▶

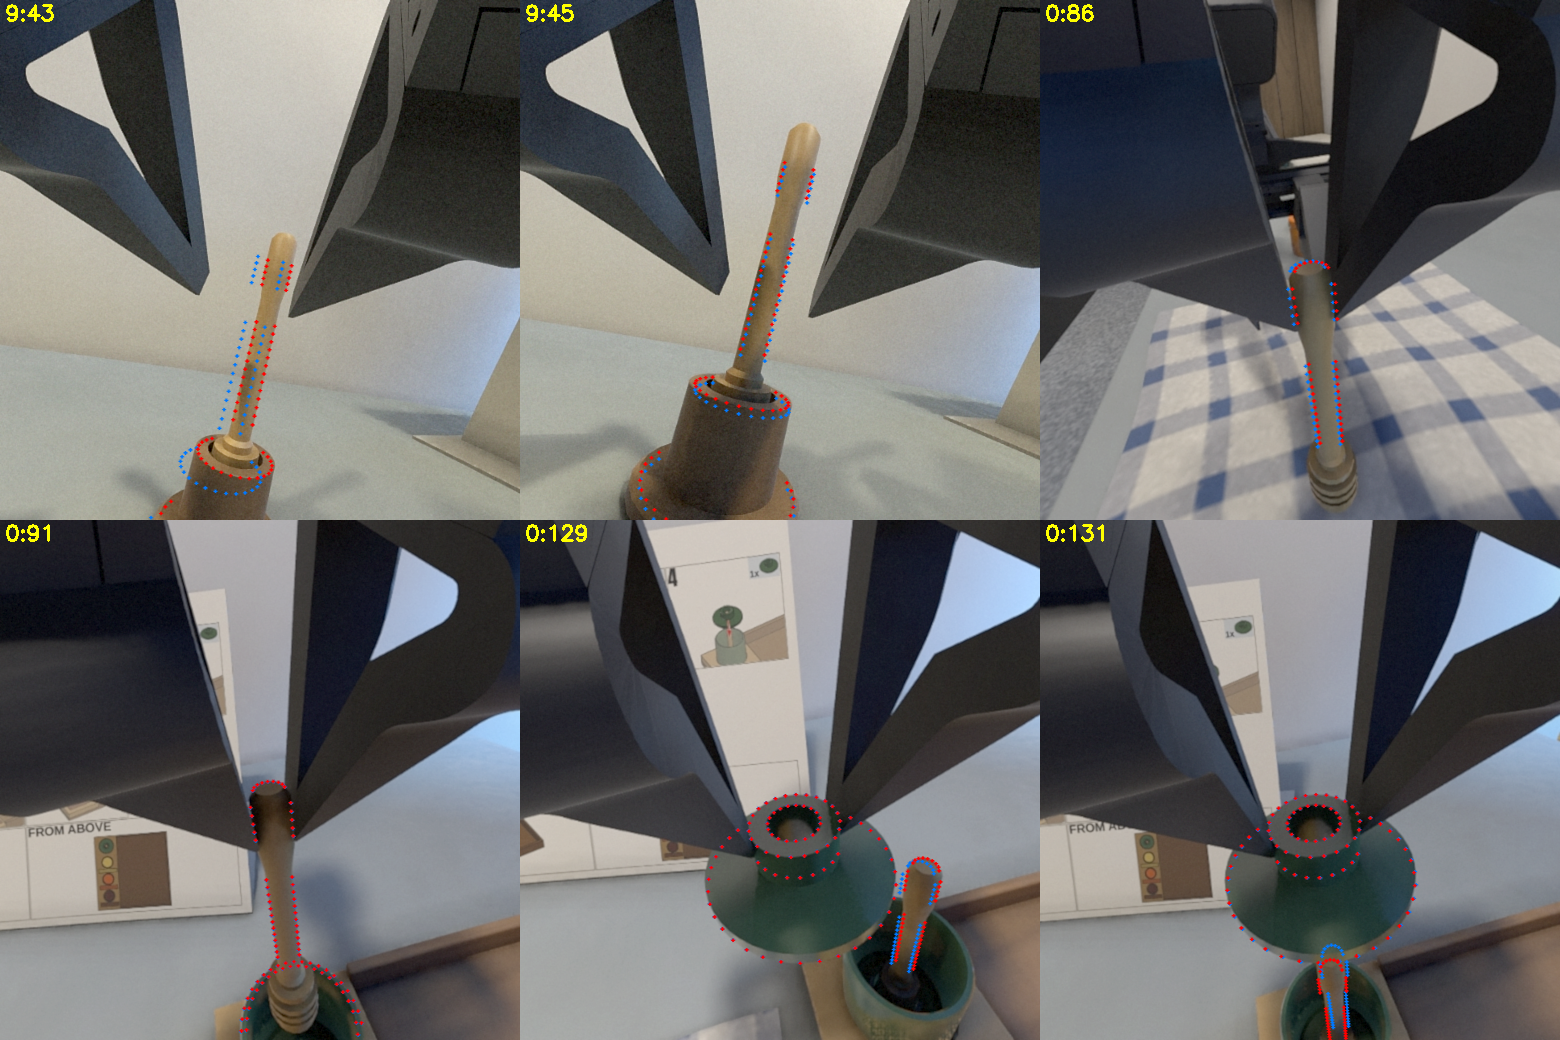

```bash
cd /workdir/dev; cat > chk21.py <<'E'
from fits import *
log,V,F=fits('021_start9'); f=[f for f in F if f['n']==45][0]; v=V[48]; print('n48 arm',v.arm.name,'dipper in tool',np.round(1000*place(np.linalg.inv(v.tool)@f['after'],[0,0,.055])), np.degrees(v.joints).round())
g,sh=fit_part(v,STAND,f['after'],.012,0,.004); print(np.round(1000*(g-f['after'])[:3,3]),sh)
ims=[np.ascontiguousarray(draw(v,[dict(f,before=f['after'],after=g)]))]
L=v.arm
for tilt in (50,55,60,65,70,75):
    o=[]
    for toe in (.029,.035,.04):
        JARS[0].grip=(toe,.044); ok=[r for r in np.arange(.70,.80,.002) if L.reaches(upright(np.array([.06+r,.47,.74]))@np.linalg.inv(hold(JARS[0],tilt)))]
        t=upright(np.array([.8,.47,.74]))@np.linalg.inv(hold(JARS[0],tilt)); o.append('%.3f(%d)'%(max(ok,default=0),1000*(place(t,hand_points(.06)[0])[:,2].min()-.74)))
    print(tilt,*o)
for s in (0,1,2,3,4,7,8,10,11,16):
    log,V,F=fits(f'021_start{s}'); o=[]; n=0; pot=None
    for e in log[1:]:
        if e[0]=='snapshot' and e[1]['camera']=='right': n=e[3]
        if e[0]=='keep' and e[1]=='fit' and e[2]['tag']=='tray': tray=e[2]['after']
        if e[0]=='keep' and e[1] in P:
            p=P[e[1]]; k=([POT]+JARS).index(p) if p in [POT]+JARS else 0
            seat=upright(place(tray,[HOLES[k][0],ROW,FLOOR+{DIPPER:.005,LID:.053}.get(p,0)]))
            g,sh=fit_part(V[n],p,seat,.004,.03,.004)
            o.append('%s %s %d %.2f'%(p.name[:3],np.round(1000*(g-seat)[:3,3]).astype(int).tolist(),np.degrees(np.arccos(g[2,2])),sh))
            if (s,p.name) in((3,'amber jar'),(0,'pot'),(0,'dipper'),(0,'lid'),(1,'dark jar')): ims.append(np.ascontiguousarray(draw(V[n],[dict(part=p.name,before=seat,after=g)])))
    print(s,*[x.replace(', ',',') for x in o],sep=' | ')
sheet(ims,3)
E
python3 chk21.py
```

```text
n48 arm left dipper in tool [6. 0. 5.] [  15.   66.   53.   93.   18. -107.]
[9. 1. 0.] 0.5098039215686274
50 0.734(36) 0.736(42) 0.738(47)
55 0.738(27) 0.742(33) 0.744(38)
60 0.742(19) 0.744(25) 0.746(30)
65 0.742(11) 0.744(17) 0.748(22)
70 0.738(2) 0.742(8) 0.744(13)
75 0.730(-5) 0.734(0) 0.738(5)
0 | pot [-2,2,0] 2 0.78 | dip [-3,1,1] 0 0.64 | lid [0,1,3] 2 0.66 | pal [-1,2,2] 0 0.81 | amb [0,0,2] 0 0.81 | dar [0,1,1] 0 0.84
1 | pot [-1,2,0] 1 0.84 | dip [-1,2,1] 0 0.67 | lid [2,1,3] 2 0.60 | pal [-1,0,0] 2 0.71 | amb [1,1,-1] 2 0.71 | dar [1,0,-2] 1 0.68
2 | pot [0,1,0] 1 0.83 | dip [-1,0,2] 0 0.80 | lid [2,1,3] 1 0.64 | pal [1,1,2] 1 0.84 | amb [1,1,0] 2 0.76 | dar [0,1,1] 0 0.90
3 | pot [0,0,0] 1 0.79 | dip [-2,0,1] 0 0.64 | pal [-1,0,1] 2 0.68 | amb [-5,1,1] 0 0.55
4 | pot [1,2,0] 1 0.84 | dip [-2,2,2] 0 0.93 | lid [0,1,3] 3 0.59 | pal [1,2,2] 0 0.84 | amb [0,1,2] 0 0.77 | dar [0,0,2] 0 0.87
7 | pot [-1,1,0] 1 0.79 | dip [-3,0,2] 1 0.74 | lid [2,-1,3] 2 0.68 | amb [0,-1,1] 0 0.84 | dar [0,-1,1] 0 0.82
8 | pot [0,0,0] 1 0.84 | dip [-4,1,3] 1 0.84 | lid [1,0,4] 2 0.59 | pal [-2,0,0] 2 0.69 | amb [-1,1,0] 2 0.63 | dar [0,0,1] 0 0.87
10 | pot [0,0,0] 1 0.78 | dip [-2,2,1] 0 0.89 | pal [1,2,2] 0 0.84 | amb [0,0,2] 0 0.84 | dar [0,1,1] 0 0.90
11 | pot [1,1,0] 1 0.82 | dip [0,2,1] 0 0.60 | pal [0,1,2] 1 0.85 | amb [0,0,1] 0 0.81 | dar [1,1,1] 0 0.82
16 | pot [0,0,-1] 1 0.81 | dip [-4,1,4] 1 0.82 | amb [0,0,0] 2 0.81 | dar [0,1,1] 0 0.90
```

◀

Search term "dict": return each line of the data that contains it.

ims=[np.ascontiguousarray(draw(v,[dict(f,before=f['after'],after=g)]))]
            if (s,p.name) in((3,'amber jar'),(0,'pot'),(0,'dipper'),(0,'lid'),(1,'dark jar')): ims.append(np.ascontiguousarray(draw(V[n],[dict(part=p.name,before=seat,after=g)])))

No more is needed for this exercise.